Need a wheelchair? New Medicare rules mean fewer choices
by Jim Kenyon
When the directional control on Chad Norton’s power wheelchair broke last month. He says he was told by Medicare that the only place he could get it repaired was a medical equipment supplier in Albany which is 150 miles away.
“I think it’s truly a disgrace because they don’t realize the limitations of the disabled,” Norton told CNY Central’s Jim Kenyon.

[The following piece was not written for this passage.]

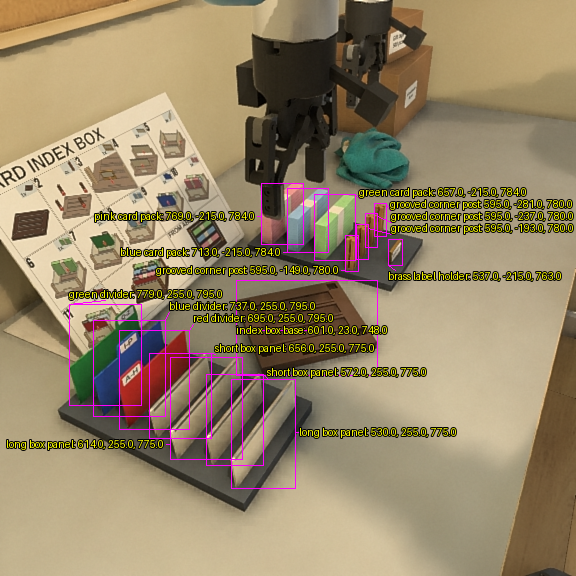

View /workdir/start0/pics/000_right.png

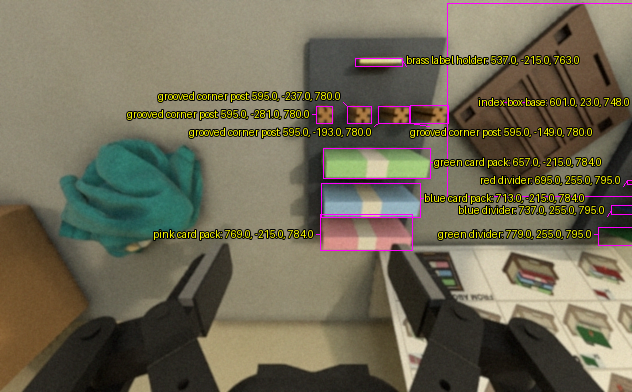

On July 1st, Medicare instituted new rules for this region. Medical suppliers for wheelchairs, hospital beds, walkers and other accessories had to submit competitive bids to be certified in order to do business with Medicare.
Medicare spokesman Jeffrey Hall says that Chad Norton could still have had his wheelchair repaired locally. He says beneficiaries can still have their wheelchairs repaired at the same supplier that provided them at no extra cost. But Hall concedes that “under the new database there’s only a few” certified suppliers in this area.
He says when it comes to power wheelchairs, “We’re no longer selling them to recipients, we’re renting them. It saves taxpayers a lot of money.” Hall says the new competitive bidding process was instituted in New York State because “it is one region where there’s been a lot of fraud and abuse.”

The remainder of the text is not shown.